Ainda assim, a ONU continua a apontar a urgência da ajuda. Kits de maternidade, leite materno e seringas para vacinação continuam bloqueados na fronteira. A ajuda chega, mas permanece amplamente insuficiente para atender às necessidades vitais dos civis — e muito aquém do que seria necessário para garantir a simples sobrevivência, sem falar na reconstrução da região.

Na sua opinião, as decisões políticas relativas à ajuda humanitária poderiam ser consideradas questões de segurança global, assim como uma pandemia ou uma guerra?

Precisamos nos fazer as seguintes perguntas: por que há tanta necessidade de ajuda humanitária, e por que esses países ricos em recursos e com uma população significativa não conseguiram se desenvolver e se tornar independentes do sistema de ajuda?

Devemos nos perguntar se seus recursos estão sendo explorados ou roubados, se a população está sendo apoiada ou se existem medidas diplomáticas que poderiam ser tomadas para melhorar a situação.

A ajuda deve ser essencial em situações de emergência e fornecida sem condições. A longo prazo, ela deveria se basear em um plano de desenvolvimento voltado para o fortalecimento das organizações locais de ajuda, nas áreas de alimentação, moradia e comércio, mas vemos pouquíssimas ações desse tipo.

Atelier Jolie, a plataforma criativa que você lançou há dois anos — do que se trata exatamente?
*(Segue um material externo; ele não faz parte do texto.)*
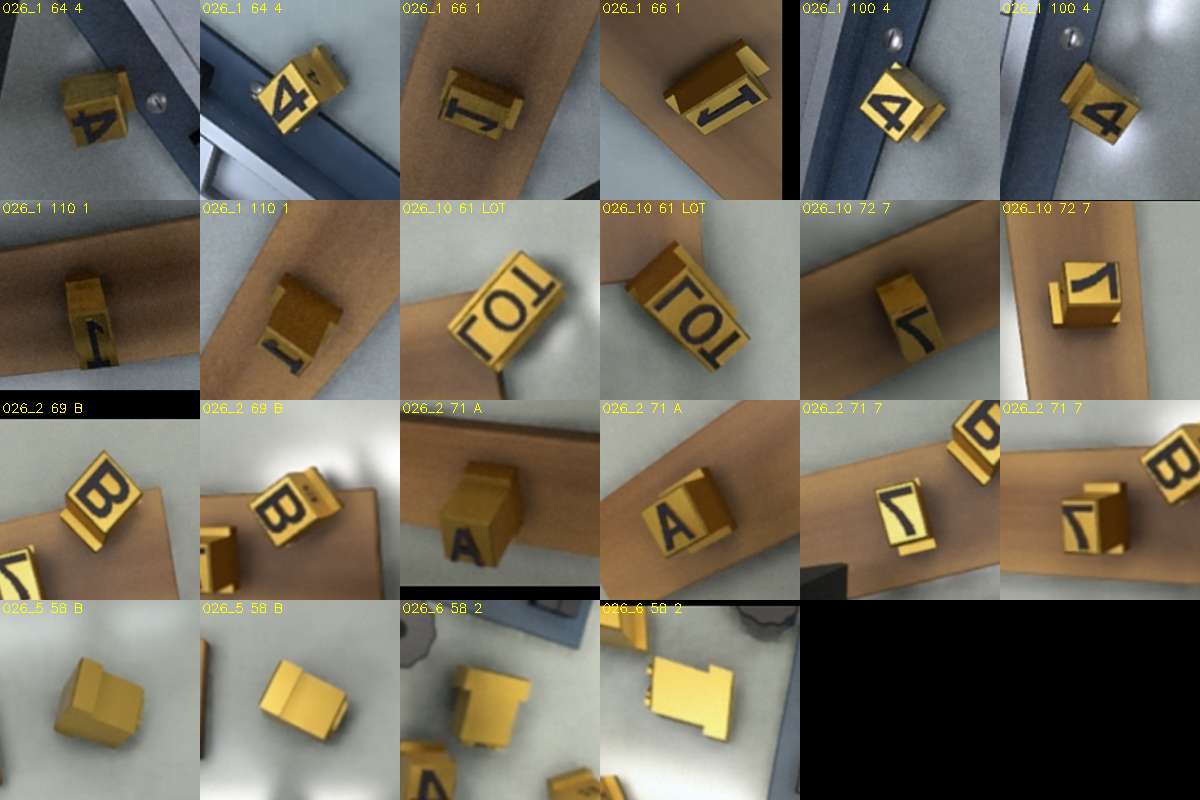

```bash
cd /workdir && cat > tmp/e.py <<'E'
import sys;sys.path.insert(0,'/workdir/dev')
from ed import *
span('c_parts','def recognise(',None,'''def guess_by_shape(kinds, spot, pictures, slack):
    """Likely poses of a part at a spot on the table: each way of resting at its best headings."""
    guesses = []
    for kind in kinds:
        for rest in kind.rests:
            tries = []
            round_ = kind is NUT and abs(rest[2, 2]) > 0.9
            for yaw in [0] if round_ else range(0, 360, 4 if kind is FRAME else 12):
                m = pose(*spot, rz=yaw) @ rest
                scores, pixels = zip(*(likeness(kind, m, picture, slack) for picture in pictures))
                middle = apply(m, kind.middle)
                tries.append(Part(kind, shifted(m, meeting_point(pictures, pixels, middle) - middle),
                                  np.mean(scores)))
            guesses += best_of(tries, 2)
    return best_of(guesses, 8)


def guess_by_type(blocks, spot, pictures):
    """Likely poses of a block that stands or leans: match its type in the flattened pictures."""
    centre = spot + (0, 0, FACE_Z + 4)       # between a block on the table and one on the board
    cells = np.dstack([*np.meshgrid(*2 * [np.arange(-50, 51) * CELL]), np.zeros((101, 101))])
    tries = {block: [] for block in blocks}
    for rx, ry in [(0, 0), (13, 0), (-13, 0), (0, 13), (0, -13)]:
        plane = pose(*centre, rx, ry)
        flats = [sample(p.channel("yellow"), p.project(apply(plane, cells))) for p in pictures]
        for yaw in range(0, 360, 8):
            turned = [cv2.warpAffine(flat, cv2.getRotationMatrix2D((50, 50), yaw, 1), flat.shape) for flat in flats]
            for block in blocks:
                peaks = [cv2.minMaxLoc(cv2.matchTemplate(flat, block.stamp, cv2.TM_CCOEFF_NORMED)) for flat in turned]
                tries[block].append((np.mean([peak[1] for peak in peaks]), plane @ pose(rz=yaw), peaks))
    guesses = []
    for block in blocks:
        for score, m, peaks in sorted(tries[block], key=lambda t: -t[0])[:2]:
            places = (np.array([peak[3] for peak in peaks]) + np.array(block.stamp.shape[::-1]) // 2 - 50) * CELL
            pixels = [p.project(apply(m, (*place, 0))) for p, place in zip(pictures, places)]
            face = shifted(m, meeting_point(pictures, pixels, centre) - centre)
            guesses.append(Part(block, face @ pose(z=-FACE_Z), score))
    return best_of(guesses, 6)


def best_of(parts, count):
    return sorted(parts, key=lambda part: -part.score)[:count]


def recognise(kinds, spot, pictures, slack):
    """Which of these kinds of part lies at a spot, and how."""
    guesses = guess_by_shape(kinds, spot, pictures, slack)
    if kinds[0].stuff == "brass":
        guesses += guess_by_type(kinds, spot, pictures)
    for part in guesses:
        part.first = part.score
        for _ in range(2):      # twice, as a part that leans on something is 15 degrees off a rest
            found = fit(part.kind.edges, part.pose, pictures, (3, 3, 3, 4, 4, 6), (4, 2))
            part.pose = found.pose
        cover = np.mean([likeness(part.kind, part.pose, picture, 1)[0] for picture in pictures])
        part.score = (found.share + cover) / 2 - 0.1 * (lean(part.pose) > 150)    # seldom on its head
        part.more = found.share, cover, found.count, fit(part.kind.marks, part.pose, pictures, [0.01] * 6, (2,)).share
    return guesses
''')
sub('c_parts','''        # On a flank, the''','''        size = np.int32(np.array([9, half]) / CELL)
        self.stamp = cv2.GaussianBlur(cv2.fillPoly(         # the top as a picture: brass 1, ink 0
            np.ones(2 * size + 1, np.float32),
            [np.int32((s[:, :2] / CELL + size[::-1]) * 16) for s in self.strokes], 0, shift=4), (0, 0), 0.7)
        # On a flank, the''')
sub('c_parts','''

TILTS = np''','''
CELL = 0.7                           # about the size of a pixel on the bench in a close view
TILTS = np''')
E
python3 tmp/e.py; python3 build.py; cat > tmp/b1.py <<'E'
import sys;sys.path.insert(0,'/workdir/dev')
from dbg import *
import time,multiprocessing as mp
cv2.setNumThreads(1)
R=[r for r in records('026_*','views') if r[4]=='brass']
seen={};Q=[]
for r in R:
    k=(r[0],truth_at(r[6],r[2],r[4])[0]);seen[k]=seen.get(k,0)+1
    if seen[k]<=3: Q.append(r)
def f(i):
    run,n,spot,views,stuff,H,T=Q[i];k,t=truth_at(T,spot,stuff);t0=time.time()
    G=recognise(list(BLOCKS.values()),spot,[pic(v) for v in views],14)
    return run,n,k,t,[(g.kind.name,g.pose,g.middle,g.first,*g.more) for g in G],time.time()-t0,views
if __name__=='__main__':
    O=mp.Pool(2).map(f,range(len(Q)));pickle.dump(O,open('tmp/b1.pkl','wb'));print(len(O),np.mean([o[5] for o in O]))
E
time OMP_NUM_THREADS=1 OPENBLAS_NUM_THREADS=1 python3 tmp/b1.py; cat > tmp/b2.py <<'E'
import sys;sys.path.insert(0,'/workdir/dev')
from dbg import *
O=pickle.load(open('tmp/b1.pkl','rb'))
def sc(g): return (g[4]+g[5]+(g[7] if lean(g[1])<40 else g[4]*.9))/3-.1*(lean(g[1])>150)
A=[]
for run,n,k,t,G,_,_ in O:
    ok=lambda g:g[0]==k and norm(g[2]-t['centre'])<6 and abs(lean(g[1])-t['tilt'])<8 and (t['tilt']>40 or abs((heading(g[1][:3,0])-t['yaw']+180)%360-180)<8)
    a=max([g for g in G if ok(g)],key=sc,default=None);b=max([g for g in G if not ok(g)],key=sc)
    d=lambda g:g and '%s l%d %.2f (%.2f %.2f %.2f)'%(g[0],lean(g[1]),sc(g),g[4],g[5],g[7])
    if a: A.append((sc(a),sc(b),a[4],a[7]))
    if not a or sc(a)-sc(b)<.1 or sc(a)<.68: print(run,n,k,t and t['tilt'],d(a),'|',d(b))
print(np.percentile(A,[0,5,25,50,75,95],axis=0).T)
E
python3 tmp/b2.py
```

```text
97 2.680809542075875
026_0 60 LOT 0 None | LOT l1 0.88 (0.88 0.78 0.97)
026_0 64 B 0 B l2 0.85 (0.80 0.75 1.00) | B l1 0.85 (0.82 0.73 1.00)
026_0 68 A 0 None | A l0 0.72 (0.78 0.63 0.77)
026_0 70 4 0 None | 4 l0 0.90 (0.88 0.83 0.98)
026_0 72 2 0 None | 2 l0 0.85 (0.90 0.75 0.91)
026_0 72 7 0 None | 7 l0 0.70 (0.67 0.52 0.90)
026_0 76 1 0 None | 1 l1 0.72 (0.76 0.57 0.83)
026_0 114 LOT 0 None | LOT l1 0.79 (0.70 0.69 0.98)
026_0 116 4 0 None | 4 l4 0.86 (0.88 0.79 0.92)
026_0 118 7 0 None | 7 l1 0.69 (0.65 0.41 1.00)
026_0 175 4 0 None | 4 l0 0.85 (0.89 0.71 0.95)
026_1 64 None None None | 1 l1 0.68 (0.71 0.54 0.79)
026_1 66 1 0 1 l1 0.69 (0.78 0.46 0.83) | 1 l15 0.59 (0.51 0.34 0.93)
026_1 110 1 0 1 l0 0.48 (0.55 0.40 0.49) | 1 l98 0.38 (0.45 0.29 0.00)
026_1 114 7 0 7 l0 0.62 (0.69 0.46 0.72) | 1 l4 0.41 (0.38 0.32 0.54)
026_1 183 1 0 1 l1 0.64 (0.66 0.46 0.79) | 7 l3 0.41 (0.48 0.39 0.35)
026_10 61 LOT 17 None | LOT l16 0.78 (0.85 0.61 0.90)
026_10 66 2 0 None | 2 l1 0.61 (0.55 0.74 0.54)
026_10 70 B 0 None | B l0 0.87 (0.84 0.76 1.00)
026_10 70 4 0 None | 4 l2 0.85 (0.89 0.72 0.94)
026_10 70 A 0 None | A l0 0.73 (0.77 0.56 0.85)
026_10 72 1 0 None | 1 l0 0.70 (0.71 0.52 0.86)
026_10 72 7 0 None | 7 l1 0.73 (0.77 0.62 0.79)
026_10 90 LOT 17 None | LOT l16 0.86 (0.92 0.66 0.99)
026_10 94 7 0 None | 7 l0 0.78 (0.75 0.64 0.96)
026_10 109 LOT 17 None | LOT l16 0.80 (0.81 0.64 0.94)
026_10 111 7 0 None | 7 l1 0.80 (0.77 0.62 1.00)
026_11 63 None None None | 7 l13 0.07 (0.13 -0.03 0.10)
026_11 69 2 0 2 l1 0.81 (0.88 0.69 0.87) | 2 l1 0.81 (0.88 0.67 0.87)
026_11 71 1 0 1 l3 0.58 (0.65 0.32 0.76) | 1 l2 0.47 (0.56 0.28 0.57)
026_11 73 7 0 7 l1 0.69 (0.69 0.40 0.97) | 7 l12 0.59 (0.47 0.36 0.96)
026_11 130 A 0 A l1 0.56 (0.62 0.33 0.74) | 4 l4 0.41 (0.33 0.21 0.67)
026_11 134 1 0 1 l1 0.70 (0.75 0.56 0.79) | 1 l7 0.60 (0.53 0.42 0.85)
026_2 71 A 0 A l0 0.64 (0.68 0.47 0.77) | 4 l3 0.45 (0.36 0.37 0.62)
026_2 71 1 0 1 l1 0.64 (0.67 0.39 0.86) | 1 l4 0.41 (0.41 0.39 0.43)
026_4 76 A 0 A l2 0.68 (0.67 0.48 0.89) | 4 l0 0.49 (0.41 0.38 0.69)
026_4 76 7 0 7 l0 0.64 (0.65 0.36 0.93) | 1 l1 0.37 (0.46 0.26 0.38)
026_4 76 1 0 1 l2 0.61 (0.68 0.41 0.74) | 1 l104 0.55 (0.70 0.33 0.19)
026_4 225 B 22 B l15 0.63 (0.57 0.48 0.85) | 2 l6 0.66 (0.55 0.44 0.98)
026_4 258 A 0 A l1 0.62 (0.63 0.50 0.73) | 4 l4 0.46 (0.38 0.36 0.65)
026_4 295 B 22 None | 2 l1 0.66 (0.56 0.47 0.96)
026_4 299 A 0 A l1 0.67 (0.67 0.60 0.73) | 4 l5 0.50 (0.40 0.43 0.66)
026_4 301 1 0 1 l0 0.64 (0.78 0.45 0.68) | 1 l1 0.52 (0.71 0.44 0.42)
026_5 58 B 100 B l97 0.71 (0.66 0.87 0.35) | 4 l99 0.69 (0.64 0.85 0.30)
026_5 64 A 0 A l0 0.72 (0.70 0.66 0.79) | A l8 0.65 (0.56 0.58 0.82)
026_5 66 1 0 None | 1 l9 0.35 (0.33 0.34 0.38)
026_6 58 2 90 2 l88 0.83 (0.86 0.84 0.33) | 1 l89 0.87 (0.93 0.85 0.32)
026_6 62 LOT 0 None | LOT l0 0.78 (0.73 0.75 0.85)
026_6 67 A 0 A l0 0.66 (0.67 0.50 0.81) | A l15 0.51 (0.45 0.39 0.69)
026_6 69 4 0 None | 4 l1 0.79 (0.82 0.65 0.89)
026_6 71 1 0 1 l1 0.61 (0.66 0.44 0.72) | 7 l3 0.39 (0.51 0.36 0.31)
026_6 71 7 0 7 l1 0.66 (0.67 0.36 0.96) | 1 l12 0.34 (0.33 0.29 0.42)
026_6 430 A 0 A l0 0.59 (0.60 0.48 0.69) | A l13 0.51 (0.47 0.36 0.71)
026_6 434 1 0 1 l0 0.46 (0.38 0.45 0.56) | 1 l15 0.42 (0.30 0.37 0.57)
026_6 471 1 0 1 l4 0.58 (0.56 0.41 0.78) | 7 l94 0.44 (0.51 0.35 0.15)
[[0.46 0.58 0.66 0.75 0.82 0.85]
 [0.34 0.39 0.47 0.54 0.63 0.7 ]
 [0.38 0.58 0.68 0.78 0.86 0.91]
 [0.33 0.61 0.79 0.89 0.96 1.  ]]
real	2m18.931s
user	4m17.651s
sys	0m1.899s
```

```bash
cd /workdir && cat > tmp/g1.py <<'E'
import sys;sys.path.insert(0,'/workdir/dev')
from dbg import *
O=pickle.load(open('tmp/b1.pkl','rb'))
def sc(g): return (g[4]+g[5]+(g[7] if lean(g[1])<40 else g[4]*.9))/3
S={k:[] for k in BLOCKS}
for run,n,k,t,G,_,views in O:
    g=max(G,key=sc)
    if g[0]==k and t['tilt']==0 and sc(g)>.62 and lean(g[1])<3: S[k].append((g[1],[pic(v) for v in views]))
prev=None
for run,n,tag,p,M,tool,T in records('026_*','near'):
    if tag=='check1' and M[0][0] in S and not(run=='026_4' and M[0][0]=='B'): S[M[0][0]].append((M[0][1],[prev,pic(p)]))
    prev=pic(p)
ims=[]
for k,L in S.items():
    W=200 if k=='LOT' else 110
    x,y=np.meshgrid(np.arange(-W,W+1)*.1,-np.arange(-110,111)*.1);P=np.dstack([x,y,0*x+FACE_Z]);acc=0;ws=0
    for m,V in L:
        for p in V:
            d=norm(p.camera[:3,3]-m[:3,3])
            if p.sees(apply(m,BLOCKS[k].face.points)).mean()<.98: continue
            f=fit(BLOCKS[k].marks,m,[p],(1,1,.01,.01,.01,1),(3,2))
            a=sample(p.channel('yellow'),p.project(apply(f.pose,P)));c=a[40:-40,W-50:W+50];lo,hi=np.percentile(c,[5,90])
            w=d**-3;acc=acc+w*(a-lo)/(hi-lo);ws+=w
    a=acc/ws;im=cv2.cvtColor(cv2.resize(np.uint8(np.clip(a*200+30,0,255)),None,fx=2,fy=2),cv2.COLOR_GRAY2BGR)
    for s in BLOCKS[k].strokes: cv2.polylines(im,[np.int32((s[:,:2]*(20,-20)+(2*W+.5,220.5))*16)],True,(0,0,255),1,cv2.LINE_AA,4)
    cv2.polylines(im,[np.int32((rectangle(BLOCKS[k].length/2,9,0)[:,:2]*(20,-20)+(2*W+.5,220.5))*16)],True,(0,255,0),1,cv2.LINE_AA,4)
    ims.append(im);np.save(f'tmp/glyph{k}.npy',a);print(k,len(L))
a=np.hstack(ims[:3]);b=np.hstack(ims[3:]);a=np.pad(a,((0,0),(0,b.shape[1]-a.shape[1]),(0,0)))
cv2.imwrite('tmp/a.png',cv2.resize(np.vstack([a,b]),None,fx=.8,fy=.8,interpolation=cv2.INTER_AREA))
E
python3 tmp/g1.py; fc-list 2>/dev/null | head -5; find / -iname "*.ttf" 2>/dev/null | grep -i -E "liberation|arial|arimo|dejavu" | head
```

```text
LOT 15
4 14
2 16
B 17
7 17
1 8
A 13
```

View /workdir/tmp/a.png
É ao mesmo tempo um coletivo de artistas e um modelo de desenvolvimento. A moda também desempenha um papel, pois propomos obras de arte para vestir e apoiamos criadores do mundo todo — mas essa não é nossa atividade principal. Oferecemos oficinas e conferências voltadas para artistas, dando aos visitantes a oportunidade de colaborar com uma rede diversificada de artistas, criadores e educadores talentosos vindos de todo o mundo. A ideia é oferecer um espaço dedicado à criação de uma comunidade e ao estabelecimento de conexões entre criativos em escala global que, muitas vezes, não têm um lugar nem a oportunidade de compartilhar seu trabalho, expor ou vender suas obras — e muito menos acesso a suporte de marketing ou visibilidade.

Atualmente, temos conosco uma artista afegã com sua marca Zarif, e um designer etíope se juntará a nós em breve. Prune Nourry, uma artista francesa brilhante e uma das minhas escultoras favoritas, também está em residência. Pensei que criar uma plataforma para reunir esses talentos poderia ajudar a promover os artistas e seus projetos, conectá-los com empresas e, ao mesmo tempo, oferecer-lhes mais independência.